Paxil CR Bioequivalence Study Brazil

Phase 1

Completed

Conditions: Depressive Disorder

Interventions: Drug: Test formulation
Drug: Reference formulation

Registration Number: NCT01316926

Lead Sponsor: GlaxoSmithKline

Brief Summary: The study is prospective, open, randomized, crossover in steady state and the volunteers received multiple doses of the drug test and reference (two periods of drug administration).

Detailed Description: Full title: Relative bioavailability study between the formulations: Paroxetine Hydrochloride 25 mg tablet with controlled release (Paxil CR) manufactured by GlaxoSmithKline Inc. - Mississauga - Canada (test formulation) and Paroxetine Hydrochloride 25 mg tablets with controlled release (Paxil CR) manufactured by SmithKline Beecham (Cork) Limited - Cidra - Puerto Rico (reference formulation), fasted administration in healthy volunteers for both genders.

The study is open, randomized, crossover in steady state and the volunteers received multiple doses of the drug test and reference (two periods of drug administration).
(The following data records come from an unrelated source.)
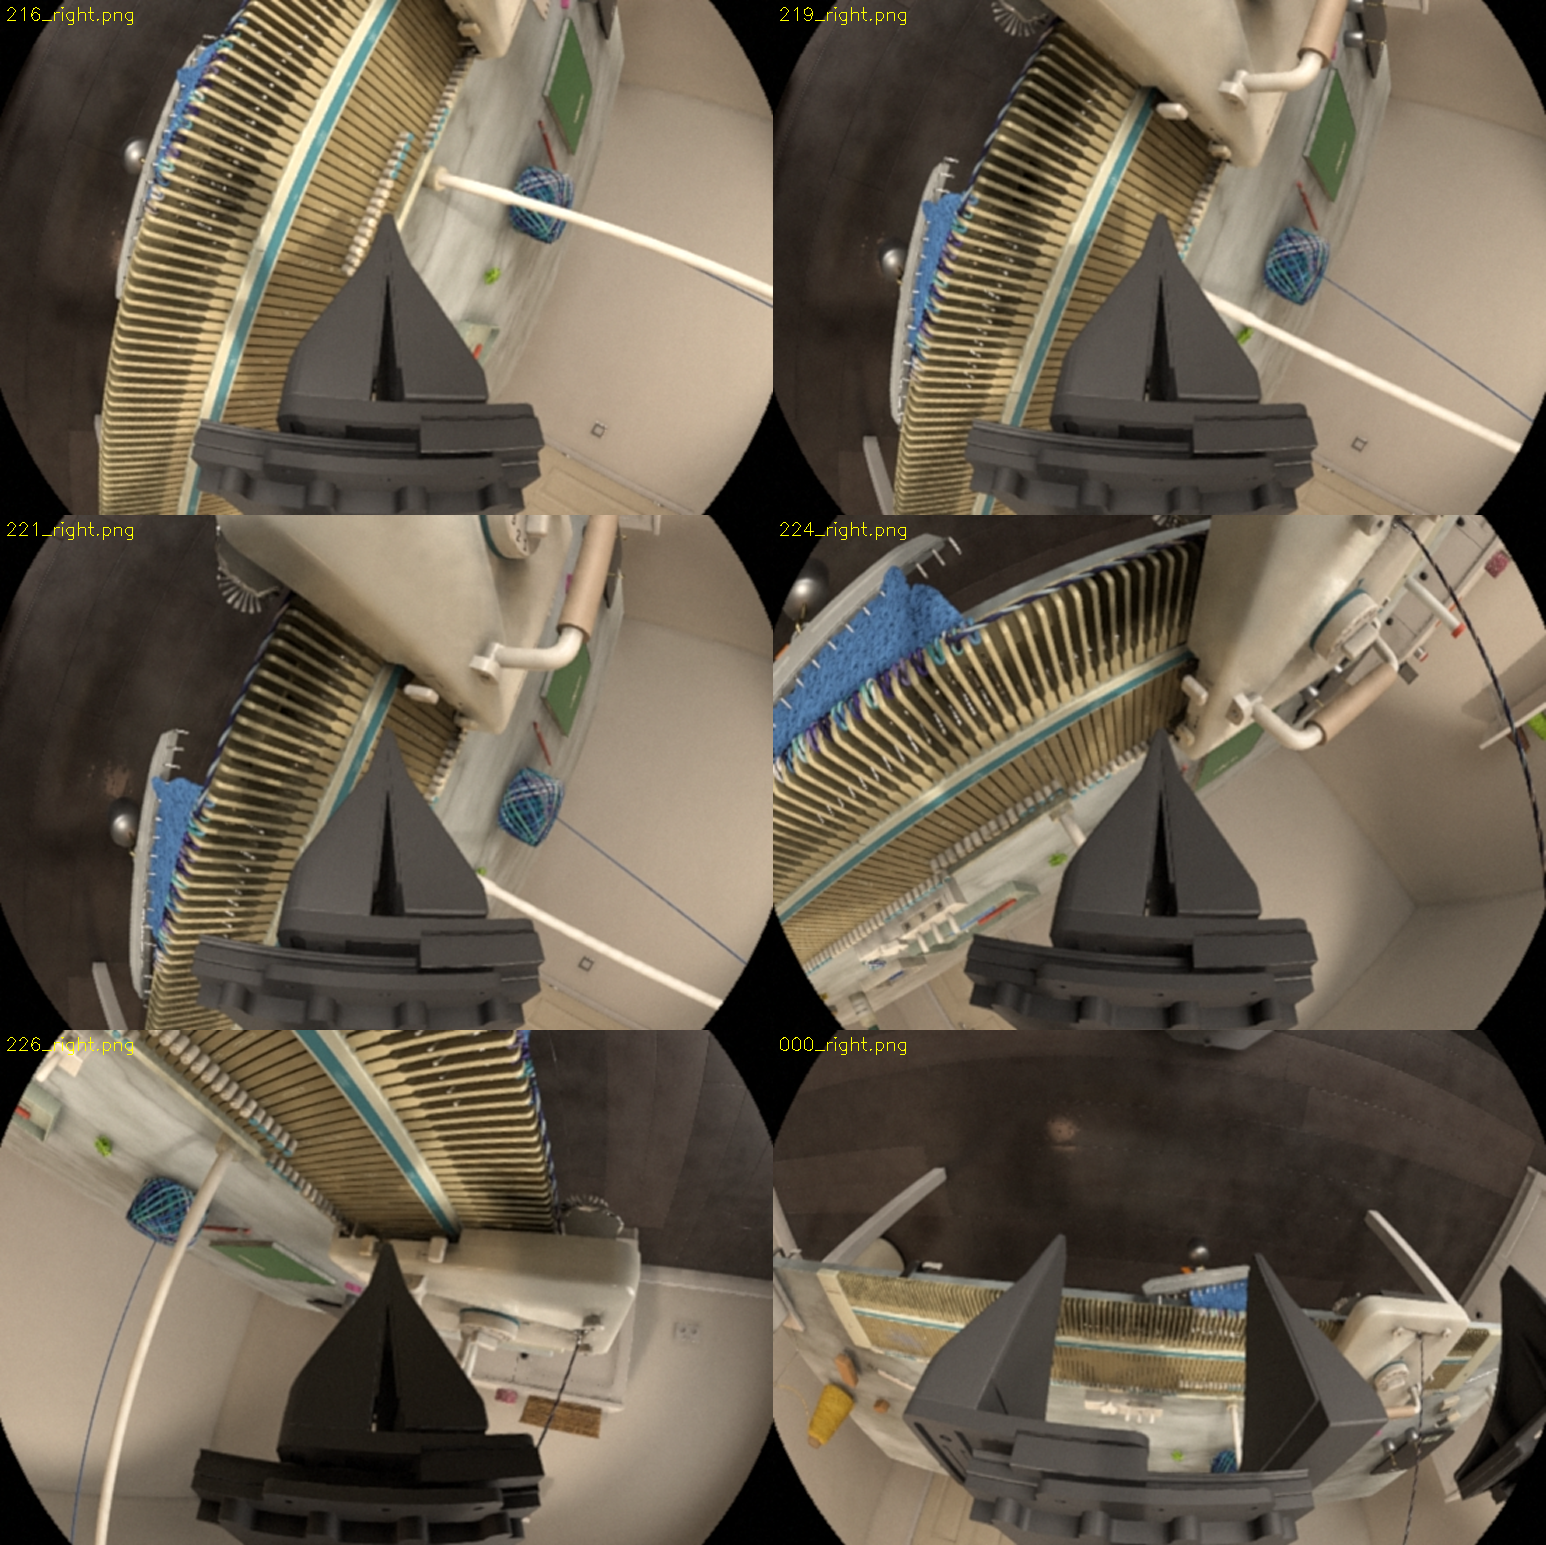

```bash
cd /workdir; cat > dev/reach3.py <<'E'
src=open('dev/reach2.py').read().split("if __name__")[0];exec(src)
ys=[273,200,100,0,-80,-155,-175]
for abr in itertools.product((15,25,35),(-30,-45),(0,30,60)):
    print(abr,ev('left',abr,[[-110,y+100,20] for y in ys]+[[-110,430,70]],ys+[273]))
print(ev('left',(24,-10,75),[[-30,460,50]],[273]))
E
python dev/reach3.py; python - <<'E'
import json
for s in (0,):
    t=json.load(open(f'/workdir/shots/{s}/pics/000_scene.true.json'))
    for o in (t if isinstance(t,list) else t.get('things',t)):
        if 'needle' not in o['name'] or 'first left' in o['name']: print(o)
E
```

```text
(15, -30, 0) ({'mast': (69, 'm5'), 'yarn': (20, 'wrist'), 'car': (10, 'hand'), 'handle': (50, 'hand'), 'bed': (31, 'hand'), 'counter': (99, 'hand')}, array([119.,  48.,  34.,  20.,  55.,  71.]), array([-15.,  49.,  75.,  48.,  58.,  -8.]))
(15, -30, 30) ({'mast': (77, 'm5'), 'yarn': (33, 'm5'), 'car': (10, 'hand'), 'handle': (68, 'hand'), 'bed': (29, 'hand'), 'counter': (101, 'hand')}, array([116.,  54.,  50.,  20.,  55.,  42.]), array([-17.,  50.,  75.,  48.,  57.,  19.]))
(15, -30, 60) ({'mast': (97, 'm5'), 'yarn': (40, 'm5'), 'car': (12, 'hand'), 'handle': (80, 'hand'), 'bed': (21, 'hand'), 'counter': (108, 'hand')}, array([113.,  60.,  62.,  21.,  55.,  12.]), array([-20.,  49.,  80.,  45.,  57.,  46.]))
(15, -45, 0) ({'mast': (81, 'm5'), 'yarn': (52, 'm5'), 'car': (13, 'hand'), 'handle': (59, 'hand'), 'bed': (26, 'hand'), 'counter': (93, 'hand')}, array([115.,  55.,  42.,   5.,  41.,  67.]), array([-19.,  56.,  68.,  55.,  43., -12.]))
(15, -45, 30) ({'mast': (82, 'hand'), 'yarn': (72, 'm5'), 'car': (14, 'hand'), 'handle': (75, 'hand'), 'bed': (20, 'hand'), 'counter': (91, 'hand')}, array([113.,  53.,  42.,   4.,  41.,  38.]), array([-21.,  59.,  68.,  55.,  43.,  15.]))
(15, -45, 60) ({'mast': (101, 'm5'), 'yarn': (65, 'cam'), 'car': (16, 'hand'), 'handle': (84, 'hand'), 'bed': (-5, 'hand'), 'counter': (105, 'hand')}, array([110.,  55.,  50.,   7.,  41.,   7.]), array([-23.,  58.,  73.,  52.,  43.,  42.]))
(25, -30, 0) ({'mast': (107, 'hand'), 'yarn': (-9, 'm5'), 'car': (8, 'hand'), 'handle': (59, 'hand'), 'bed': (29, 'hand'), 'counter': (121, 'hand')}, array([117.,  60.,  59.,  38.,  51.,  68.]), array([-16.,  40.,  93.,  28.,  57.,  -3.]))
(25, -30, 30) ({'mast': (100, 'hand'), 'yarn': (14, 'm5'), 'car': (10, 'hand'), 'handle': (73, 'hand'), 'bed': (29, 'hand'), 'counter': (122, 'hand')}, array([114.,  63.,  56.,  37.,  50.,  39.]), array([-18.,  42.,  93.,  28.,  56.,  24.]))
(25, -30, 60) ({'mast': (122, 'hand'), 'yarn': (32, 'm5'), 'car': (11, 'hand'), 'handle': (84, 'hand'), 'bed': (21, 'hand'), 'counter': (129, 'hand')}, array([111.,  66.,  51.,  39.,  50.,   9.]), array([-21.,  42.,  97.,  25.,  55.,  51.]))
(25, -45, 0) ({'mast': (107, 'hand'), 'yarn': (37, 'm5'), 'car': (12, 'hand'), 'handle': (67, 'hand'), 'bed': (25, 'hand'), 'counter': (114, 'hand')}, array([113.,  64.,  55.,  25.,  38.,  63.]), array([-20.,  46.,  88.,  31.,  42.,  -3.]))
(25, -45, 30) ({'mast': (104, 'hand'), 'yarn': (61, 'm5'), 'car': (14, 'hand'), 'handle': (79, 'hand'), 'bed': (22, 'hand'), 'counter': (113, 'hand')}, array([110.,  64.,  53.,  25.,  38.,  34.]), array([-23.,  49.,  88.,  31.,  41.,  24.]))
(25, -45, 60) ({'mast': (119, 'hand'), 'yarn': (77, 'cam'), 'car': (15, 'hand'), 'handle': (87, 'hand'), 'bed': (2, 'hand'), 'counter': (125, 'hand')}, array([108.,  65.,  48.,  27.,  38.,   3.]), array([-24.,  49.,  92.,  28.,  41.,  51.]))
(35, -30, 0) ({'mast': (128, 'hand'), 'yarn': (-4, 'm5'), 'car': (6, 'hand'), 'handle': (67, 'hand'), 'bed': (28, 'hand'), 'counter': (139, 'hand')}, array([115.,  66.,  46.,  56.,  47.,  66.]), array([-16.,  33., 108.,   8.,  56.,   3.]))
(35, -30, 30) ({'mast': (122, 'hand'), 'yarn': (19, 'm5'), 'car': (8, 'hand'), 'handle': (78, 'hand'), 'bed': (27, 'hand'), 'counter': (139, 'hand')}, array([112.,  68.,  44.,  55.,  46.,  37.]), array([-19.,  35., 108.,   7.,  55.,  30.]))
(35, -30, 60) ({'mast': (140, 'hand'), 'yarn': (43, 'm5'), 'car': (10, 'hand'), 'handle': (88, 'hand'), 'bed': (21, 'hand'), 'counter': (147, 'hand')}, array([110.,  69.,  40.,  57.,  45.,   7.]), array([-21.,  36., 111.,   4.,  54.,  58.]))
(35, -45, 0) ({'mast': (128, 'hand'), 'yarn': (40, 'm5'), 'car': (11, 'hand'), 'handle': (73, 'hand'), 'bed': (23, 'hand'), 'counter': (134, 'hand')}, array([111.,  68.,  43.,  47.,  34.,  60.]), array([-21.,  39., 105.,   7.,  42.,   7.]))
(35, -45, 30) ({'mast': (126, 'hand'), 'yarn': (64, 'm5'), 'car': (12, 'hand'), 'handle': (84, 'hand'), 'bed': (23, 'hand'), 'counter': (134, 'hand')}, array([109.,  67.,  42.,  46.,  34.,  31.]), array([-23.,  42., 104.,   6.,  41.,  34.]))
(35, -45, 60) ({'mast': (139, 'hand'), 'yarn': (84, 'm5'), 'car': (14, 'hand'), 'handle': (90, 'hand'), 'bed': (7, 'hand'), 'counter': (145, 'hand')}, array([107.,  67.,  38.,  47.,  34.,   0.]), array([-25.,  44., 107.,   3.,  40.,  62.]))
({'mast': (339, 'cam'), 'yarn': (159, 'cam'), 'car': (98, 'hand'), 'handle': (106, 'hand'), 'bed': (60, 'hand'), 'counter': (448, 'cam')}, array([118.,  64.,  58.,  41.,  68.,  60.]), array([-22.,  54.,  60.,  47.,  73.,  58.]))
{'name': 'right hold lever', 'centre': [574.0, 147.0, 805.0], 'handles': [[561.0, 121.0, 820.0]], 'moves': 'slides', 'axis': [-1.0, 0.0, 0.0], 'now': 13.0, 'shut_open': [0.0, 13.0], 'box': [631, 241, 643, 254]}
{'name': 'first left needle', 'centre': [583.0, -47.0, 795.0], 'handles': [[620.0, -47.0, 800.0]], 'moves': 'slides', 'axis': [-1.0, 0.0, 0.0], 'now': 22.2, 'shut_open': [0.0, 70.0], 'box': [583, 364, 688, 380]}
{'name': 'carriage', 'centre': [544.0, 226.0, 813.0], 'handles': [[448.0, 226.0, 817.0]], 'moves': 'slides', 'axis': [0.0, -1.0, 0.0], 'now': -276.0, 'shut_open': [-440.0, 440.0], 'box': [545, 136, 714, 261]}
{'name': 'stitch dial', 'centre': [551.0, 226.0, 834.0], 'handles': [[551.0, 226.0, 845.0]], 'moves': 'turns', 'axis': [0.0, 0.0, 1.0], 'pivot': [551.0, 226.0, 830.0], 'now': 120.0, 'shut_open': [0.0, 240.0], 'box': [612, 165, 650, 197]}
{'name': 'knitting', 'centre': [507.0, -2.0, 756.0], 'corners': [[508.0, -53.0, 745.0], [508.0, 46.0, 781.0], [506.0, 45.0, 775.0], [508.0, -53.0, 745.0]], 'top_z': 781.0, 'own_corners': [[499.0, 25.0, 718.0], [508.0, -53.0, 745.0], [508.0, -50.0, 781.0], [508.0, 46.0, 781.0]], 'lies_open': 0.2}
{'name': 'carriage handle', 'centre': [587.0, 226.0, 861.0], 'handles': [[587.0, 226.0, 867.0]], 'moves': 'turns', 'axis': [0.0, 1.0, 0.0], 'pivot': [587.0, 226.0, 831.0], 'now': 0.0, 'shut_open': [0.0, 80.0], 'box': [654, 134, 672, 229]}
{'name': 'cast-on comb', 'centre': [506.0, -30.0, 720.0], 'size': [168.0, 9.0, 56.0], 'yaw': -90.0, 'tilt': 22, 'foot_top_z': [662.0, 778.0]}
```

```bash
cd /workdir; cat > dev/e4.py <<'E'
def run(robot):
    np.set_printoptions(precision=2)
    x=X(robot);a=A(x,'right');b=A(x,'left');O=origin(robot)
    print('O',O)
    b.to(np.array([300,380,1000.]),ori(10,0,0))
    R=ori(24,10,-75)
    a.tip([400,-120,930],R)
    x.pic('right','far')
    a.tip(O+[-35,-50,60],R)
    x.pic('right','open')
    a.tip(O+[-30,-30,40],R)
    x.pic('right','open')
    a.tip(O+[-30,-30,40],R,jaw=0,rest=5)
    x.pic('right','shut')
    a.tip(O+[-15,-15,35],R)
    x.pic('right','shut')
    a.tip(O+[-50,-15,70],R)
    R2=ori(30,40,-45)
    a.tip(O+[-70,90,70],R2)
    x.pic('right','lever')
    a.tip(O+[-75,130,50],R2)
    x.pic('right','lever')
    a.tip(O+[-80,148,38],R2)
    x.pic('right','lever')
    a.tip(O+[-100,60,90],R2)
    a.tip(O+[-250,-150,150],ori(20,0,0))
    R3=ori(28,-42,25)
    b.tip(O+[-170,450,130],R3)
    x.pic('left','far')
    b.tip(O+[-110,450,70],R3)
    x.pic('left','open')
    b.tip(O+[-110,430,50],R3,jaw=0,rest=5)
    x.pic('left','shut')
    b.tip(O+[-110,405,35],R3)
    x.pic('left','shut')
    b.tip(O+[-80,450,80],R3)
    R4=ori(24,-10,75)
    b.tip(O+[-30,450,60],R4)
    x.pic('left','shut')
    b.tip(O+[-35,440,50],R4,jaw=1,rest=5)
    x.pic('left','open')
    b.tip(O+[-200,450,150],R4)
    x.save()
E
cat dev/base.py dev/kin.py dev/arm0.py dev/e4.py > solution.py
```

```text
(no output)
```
The population is composed of 60 healthy volunteers, adult of both gender, with age between 18 and 40 years, with a body mass index (BMI) between 18.5 and 27. Volunteers have weight above than 50 kg. 50% of the volunteers recruited are female and 50% male. There are not restrictions regarding the ethnic group.The relative bioavailability of the formulations after oral administration in steady state will be evaluated based on statistical comparisons of relevant pharmacokinetic parameters obtained from data of concentration of drug in blood. The concentration of Paroxetine hydrochloride (controlled release) will be measured by an appropriate analytical method and valid after the drug administration.The Pharmacokinetic samples will be collected at steady state in each fasting period. The safety assessment will include evaluation and clinical monitoring, vital signs monitoring, ECG, and laboratory tests. Adverse events will be monitored throughout the study.

Recruitment & Eligibility

Status: COMPLETED

Sex: All

Target Recruitment: 60

Inclusion Criteria

Not provided

Exclusion Criteria

Not provided

Study & Design

Study Type: INTERVENTIONAL

Study Design: CROSSOVER

Arm && Interventions

Group	Intervention	Description
Paxil CR Reference	Reference formulation	Reference drug administration followed by test drug administration
Paxil CR Test	Test formulation	Test drug administration followed by Reference drug administration
Paxil CR Reference	Test formulation	Reference drug administration followed by test drug administration
Paxil CR Test	Reference formulation	Test drug administration followed by Reference drug administration

Primary Outcome Measures

Name	Time	Method
Area Under the Curve_steady-state	Days 14 to 17 (Period 1) and Days 23 to 24 (Period 2)	The area under the plot of plasma concentration of drug against time after drug administration is defined as the area under the curve (AUC). The AUC_steady-state (ss) is the area under the curve during the steady-state period. The AUC_ss is of particular use in estimating the bioavailability of drugs, by measuring the extent of absorption. ng, nanogram; h, hour; ml, milliliter. ng.h/ml, nanograms per hour per milliliter.
Cmin_steady-state	Days 14 to 17 (Period 1) and Days 23 to 24 (Period 2)	Cmin_steady-state (ss) is defined as the minimum concentration of a drug observed after its administration in steady-state. Cmin_ss is one of the parameters of particular use in estimating the bioavailability of drugs, for studies employing multiple doses.
Cmax_steady-state	Days 14 to 17 (Period 1) and Days 23 to 24 (Period 2)	Cmax_steady-state (ss) is defined as the maximum or "peak" concentration of a drug observed after its administration, in steady-state. Cmax_ss is one of the parameters of particular use in estimating the bioavailability of drugs, by measuring the total amount of drug absorbed.